В конце прошлой недели экс-кандидата в президенты Белоруссии Владимира Некляева приговорили к двум годам ограничения свободы с отсрочкой на два года. Корреспондент "РГ" дозвонился до осужденного.
Российская газета: Что означает отсрочка исполнения на два года?
Владимир Некляев: Если в течение этих двух лет за мной не будет нарушений закона - причем непонятно каких, то они будут засчитаны как отбывание наказания. Если же я что-нибудь нехорошее сотворю, тогда меня в любой день вызовут в суд, примут постановление привести исполнение приговора без отсрочки и увезут в тюрьму.

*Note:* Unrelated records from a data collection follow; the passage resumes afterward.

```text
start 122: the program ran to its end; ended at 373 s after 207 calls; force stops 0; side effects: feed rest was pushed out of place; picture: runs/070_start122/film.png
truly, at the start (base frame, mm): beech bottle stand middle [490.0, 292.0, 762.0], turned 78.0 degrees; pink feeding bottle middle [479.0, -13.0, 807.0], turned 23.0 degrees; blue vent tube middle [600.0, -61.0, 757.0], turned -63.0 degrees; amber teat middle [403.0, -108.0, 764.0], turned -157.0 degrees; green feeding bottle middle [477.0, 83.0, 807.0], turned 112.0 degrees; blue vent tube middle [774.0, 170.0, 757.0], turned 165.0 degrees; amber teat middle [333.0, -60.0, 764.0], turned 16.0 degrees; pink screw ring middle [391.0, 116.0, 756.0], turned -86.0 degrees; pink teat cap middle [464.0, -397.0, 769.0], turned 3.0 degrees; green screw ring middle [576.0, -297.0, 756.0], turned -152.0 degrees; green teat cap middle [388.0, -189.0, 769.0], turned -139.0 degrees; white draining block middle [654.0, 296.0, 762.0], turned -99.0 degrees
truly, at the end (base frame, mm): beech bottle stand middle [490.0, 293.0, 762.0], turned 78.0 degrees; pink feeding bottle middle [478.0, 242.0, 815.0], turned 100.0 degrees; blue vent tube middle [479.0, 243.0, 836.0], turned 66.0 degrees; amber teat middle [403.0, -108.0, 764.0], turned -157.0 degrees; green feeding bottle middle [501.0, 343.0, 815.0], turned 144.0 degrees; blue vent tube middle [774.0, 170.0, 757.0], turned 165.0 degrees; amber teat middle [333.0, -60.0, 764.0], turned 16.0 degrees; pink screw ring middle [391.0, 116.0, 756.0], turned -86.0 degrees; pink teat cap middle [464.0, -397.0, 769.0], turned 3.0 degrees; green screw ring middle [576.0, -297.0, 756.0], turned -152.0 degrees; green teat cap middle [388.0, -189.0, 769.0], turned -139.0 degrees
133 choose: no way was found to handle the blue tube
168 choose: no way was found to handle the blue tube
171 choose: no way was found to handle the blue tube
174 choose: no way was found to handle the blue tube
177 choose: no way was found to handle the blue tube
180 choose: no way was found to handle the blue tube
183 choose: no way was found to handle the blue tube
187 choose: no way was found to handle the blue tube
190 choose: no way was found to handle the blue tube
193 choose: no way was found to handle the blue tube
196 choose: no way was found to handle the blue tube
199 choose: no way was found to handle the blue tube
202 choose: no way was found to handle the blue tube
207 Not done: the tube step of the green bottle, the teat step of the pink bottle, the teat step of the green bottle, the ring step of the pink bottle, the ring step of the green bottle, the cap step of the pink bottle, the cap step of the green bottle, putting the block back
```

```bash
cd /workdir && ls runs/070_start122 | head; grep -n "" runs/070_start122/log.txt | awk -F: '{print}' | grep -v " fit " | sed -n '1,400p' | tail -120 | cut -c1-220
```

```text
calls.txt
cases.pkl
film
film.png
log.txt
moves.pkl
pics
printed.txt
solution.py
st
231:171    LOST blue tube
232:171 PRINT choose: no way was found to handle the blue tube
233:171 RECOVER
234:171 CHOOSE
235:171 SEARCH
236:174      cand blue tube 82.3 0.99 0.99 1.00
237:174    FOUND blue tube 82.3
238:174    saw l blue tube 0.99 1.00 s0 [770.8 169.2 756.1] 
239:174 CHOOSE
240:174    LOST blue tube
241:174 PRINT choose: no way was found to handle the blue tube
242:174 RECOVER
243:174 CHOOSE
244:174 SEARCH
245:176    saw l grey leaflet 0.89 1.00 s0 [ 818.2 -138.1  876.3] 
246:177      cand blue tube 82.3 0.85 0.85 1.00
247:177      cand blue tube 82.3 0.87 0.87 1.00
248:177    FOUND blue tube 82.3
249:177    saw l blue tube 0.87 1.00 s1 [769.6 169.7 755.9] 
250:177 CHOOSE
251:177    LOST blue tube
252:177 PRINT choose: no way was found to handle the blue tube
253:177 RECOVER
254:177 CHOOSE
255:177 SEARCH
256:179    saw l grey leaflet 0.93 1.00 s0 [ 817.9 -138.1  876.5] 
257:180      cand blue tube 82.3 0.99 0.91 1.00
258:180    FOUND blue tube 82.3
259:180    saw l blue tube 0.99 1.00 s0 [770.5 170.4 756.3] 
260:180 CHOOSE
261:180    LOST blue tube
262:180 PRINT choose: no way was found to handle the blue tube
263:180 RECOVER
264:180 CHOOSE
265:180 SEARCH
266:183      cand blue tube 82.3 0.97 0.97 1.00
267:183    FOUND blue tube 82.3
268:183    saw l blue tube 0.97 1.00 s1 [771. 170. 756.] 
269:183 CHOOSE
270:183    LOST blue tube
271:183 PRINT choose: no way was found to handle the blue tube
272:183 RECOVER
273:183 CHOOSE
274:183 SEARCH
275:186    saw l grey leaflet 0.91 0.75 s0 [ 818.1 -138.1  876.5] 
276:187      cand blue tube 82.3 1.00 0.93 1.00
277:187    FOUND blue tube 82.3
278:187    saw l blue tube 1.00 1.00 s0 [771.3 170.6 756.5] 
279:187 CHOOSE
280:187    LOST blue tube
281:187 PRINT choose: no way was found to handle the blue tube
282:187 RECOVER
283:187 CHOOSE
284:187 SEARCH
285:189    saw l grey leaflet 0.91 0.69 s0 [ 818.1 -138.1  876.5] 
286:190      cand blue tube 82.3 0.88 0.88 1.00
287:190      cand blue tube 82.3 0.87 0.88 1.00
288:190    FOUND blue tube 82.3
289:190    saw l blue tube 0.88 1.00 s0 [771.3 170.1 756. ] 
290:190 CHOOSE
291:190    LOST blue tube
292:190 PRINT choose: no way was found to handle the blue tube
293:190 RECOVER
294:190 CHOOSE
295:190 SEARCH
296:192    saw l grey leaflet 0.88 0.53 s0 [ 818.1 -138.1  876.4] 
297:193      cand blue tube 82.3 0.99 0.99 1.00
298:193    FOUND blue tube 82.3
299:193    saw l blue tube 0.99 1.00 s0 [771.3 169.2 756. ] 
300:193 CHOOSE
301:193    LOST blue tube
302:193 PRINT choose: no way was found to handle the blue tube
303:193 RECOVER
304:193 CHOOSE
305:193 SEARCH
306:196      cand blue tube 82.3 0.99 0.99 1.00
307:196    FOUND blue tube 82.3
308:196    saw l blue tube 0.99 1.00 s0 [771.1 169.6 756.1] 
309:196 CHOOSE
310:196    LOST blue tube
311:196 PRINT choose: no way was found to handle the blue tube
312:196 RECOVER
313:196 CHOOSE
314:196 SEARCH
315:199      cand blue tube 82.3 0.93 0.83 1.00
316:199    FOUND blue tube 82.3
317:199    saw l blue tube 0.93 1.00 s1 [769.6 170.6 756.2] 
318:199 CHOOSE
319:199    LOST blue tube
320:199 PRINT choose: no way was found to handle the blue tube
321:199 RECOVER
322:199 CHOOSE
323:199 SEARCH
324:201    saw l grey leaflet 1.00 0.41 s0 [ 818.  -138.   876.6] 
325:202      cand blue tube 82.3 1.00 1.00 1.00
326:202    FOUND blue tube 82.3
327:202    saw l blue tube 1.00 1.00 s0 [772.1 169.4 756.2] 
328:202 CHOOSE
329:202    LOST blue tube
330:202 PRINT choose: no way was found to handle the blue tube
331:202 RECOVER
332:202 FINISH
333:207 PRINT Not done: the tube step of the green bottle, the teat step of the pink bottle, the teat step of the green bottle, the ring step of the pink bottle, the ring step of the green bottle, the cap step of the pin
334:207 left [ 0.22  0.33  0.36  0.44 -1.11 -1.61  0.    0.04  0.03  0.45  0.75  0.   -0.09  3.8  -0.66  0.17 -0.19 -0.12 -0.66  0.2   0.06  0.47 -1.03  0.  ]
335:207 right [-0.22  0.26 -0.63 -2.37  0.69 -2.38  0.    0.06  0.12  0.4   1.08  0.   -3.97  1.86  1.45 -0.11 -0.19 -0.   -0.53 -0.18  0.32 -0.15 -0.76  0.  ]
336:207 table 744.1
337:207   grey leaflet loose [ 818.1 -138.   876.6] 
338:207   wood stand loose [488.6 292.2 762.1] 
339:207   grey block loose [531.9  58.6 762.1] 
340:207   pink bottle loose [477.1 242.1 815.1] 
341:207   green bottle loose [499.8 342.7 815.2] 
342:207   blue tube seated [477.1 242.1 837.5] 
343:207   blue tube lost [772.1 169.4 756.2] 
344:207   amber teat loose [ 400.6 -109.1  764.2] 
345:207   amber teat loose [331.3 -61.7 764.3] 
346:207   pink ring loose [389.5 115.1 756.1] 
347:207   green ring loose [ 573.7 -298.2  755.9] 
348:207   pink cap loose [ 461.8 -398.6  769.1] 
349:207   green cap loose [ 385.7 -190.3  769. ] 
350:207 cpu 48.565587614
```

Например, улицу я в неположенном месте перейду - это административное правонарушение, которое вроде бы позволяет им меня посадить. При этом я подписал подписку о невыезде и должен постоянно докладываться, что нахожусь в Минске.
РГ: То есть вы не можете сейчас уехать за границу?
Некляев: Вы мне позвонили как раз в тот момент, когда я пытаюсь с этим разобраться. В общем положении написано, что я имею право куда-то выехать, но только по заявлению, в котором предъявлю объективные доказательства того, что мне нужно поехать, и пообещаю вернуться к определенному сроку, не превышающему месяц. Но у нас же любой закон по-разному трактуется. По отношению к Лукашенко он один, по отношению к Некляеву совершенно иной.
РГ: Вы будете обжаловать приговор?
Некляев: Безусловно. Дело же не в том, сколько мне дали, а в том, что приговор вынесен ни за что. Им нечего было предъявить кроме того, что люди шли по проезжей части. Поэтому они стали ковыряться в том, что вроде бы уже отложили в сторону - в документах, связанных не с моей президентской кампанией, а с кампанией "Говори правду". Они пытались отыскать мои связи с российскими и западными спецслужбами. В итоге я у них оказался шпионом сразу четырех государств: России, Германии, США и Польши.
Но потом замаячило предупреждение о новых санкциях со стороны ЕС и они перестали туда лезть. Поэтому мне скинули год, а приговор Николаю Статкевичу отложили. Это все звенья одной цепи.
С другой стороны, понятно, что мое обжалование никакого результата не даст. Характерный пример: ни одна моя жалоба, начиная с самой мелкой просьбы получить какие-то лекарства, ни прокуратурой, ни следствием не была принята даже во внимание. А я их столько написал - всю жизнь так продуктивно в жанре жалоб не работал. Но это адвокаты настаивали.
Я прекрасно понимаю, что ничего не добьюсь. Но в нашем обществе нужно показывать, что кто-то борется за свои права. Тем более я заявил, что не виновен. Значит, если я соглашаюсь с приговором, то получится, что я в самом деле преступник, которому стоит два года в тюрьме посидеть. Этого просто нельзя допускать.
РГ: Вы теперь можете рассказать, как там в тюрьме КГБ?
Некляев: По-разному было. Поначалу казалось, что нас просто расстреляют. Это я без преувеличений говорю. Просто был психоз какой-то у всех. Было видно, как кагэбэшников на самом верху накачивают. Паника была у всех. Нас чуть ли не за шиворот таскали на эти допросы. В устной форме нам инкриминировали 57-ю статью, за которую 25 лет в закрытом суде без адвокатов дают.
Изначально меня обвиняли в связях с Россией, с российскими спецслужбами и политическим руководством. А я просто сидел и смотрел на них, не понимая, нормальные это люди или нет. Мне предъявляли обвинения, суть которых состояла в том, что кампанией "Говори правду" руководило чуть ли не Главное разведывательное управление, а куратором был премьер-министр Путин. Я просто глаза таращил.
Но потом, когда Россия перекрыла нефтяной кран, когда возникла угроза остановки НПЗ, и Россия перестала быть вражеским государством, и я перестал быть российским шпионом. В конце концов нашли у меня какие-то корни в Польше и привязали к ней. У нас же со всех сторон враги.
РГ: Как вы восприняли окончание домашнего ареста?
Некляев: Больше всего была рада Ольга. Я наконец-то увидел на ее лице счастье. Но вообще смешно: она сегодня утром проснулась и дверь по привычке от кагэбэшников прикрывала. Но их больше нет, хотя они понаставили тут жучков. Но она меня сегодня в ванну затащила, воду включила и стала говорить, что сейчас уходит к подруге. А я отвечаю: подожди, Оля, во-первых, их тут нет, а во-вторых, что это за тайная информация?